Bile acid sequestrants bind bile acids in the intestine allowing them to pass into the stool instead of being reabsorbed.  This lack of reabsorption from the gut increases the liver’s production of bile acid to replace the bile acid lost in the stool.  The liver converts more cholesterol into bile acids thus lowering the level of LDL in the blood. 

Because more bound bile acids are excreted in the stool, the most common side effects include GI symptoms such as constipation, bloating, excess gas and abdominal pain.

Six months later Mr. Martin returns for a routine evaluation.  He is tolerating pravastatin without difficulty.

The patient’s fasting lipid profile is repeated:

• Total cholesterol = 180 mg/dL
• Triglycerides = 150 mg/dL
• HDL = 30 mg/dL

You commend the patient on his continued weight loss and the marked improvement in his lipid profile, noting an LDL cholesterol of 120 mg/dL.

Gemfibrozil is a lipoprotein lipase stimulator which acts by increasing VLDL and triglyceride catabolism.
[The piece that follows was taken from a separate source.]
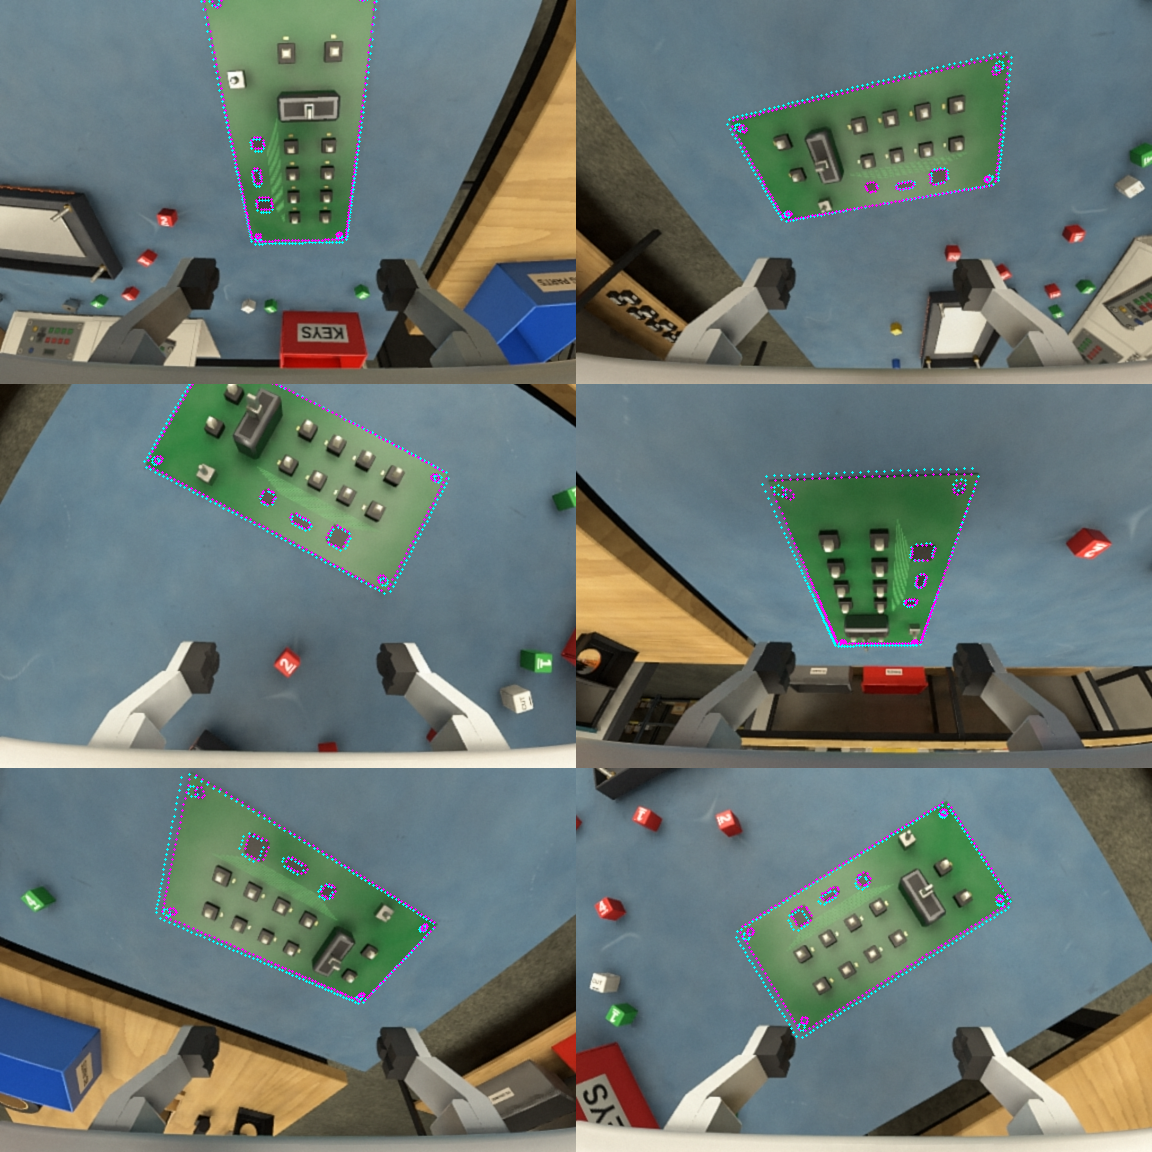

This essentially increases lipid HDL and decreases triglycerides. It is most commonly indicated with triglyceride concentrations > 2000 mg/dL. The most common side effect is GI upset.

Mr. Martin’s use of tobacco remains a substantial modifiable risk factor for coronary heart disease. You advise Mr. Martin to truly focus his effort on smoking cessation.